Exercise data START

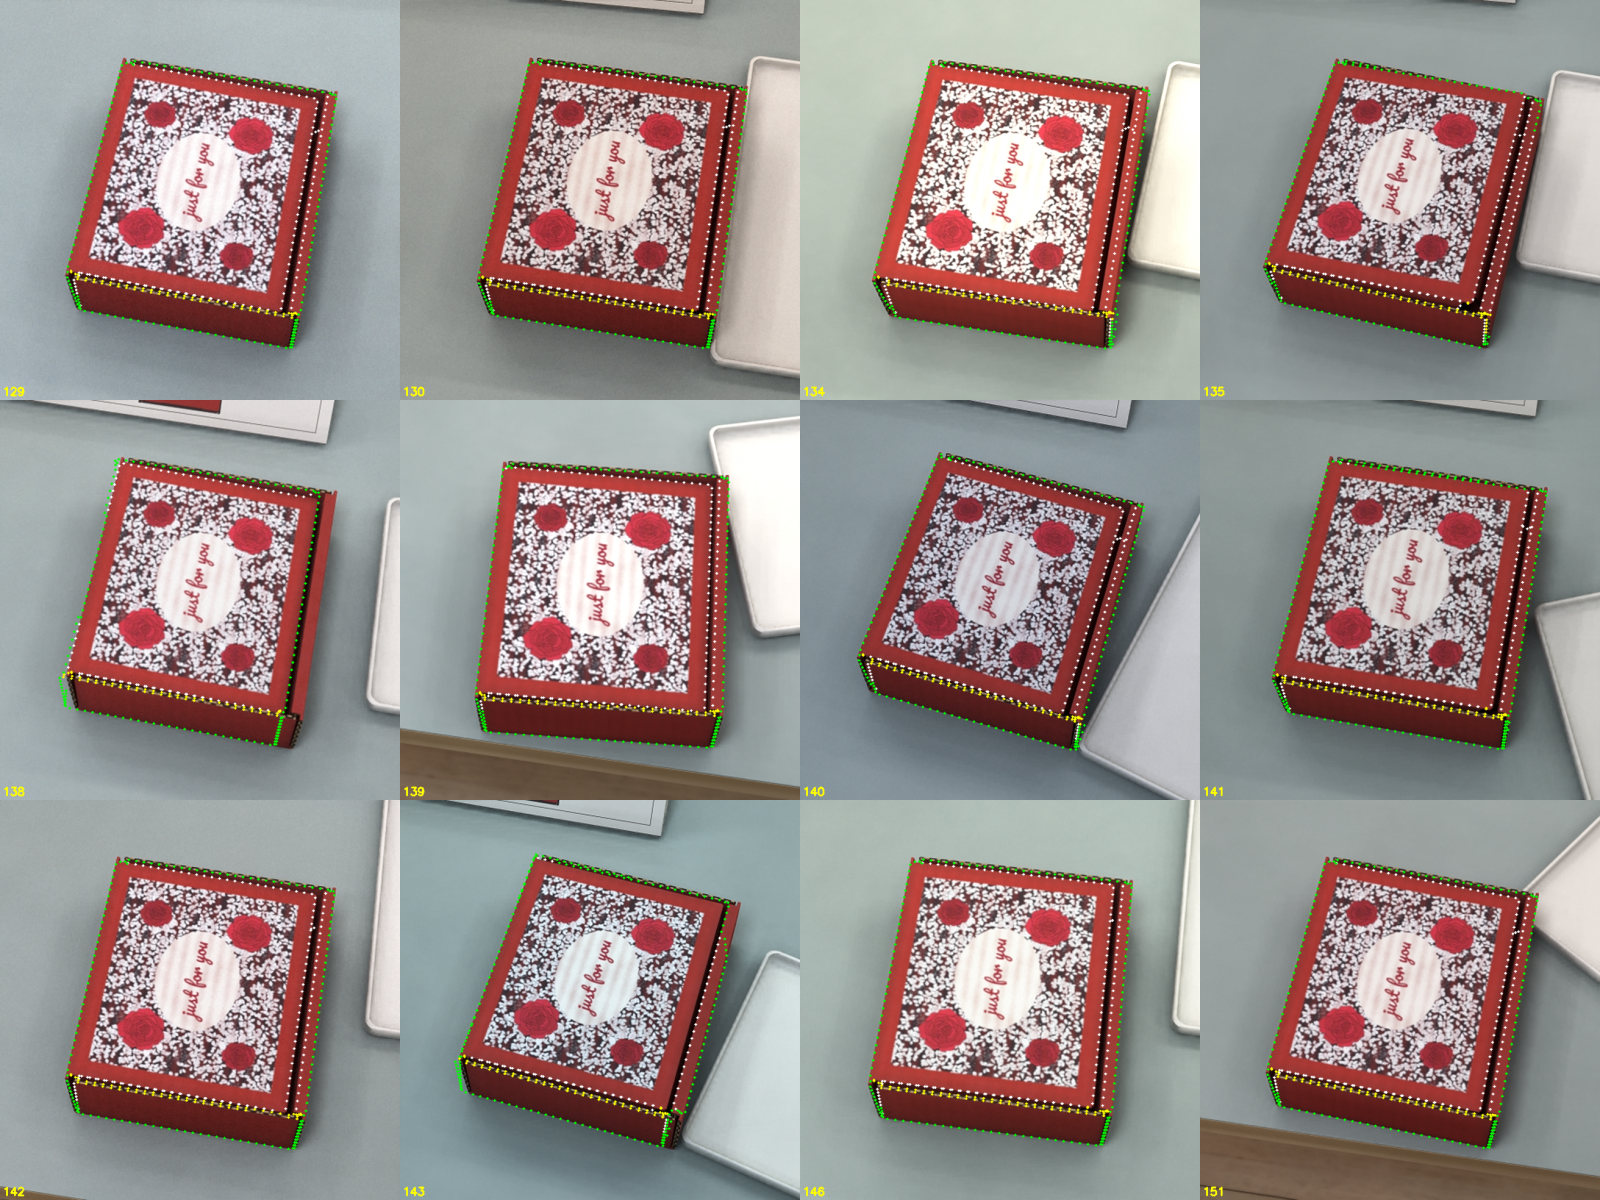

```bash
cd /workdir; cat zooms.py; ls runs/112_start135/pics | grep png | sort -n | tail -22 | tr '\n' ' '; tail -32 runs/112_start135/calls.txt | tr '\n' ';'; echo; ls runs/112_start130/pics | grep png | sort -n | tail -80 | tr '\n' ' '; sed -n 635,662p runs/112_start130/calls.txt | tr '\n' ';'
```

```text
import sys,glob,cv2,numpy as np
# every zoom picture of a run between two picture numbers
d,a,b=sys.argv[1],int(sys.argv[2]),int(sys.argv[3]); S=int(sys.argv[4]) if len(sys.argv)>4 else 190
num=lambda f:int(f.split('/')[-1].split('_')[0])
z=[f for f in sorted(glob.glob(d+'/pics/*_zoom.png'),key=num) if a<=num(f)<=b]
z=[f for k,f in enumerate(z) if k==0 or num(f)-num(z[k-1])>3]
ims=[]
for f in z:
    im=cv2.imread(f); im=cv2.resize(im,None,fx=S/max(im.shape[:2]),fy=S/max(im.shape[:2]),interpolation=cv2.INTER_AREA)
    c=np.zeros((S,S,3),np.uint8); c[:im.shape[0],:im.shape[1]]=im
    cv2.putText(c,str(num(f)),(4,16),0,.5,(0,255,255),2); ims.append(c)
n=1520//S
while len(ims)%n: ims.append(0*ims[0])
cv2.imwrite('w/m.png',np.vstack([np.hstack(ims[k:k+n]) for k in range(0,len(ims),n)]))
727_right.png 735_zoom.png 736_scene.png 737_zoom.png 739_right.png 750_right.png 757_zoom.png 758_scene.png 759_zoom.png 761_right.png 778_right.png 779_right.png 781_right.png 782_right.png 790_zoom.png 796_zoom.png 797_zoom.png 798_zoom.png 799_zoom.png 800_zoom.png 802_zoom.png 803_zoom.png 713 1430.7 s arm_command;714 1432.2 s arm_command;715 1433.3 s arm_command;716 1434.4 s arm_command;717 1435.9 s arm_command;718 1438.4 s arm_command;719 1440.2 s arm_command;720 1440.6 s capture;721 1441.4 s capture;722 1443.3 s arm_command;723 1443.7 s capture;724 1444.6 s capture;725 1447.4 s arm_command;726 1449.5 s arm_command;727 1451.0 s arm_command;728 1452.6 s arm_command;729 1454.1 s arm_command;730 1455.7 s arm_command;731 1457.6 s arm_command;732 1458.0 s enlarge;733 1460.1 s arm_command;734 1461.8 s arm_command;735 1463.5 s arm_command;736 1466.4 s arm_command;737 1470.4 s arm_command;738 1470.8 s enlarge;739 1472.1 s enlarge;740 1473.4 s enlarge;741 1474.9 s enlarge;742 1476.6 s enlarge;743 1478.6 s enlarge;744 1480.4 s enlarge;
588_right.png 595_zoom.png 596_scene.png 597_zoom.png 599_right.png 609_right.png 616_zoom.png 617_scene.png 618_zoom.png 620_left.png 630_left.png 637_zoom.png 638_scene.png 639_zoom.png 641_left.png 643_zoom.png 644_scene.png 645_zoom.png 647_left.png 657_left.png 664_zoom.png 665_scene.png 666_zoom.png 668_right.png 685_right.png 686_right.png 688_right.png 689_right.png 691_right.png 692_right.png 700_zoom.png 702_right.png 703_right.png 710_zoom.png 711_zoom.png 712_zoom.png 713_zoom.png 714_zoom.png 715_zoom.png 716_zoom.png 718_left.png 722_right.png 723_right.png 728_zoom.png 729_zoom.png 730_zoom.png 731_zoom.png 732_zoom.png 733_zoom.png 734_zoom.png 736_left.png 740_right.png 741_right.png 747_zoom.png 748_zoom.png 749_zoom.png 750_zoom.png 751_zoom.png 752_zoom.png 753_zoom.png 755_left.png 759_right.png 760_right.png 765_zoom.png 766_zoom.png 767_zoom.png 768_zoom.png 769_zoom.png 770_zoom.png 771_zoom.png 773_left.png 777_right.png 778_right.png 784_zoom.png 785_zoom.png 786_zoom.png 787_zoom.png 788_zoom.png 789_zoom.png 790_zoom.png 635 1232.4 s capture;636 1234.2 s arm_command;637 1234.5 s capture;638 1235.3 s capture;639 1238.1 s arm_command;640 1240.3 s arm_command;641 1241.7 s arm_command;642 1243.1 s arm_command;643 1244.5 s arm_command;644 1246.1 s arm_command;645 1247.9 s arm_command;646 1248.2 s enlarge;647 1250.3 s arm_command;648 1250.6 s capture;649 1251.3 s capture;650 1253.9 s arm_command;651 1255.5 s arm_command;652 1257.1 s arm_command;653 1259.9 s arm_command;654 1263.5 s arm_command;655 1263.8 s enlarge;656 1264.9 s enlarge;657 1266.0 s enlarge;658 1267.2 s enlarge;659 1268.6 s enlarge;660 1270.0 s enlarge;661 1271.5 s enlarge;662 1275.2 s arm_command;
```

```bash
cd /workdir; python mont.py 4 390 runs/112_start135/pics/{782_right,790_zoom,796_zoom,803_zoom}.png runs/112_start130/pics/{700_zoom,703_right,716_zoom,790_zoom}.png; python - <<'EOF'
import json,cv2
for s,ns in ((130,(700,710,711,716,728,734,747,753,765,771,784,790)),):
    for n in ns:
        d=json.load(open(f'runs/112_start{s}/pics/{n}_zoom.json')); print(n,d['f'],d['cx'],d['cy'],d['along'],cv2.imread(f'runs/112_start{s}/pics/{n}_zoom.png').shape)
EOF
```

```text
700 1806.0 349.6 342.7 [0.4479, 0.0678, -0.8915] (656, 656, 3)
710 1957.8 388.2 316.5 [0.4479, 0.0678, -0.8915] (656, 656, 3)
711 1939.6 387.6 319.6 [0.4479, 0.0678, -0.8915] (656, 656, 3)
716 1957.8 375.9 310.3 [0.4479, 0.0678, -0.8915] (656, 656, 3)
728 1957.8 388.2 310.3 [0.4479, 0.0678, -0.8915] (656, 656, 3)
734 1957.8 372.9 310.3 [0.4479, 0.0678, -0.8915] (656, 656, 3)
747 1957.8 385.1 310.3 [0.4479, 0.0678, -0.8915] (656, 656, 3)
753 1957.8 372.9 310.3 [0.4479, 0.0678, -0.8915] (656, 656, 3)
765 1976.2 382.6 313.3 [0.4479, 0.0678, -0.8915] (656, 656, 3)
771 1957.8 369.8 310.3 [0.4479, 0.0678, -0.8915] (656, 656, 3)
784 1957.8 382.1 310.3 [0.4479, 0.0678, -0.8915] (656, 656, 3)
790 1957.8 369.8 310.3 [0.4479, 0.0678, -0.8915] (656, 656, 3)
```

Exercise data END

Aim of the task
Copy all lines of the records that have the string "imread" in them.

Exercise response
    im=cv2.imread(f); im=cv2.resize(im,None,fx=S/max(im.shape[:2]),fy=S/max(im.shape[:2]),interpolation=cv2.INTER_AREA)
        d=json.load(open(f'runs/112_start{s}/pics/{n}_zoom.json')); print(n,d['f'],d['cx'],d['cy'],d['along'],cv2.imread(f'runs/112_start{s}/pics/{n}_zoom.png').shape)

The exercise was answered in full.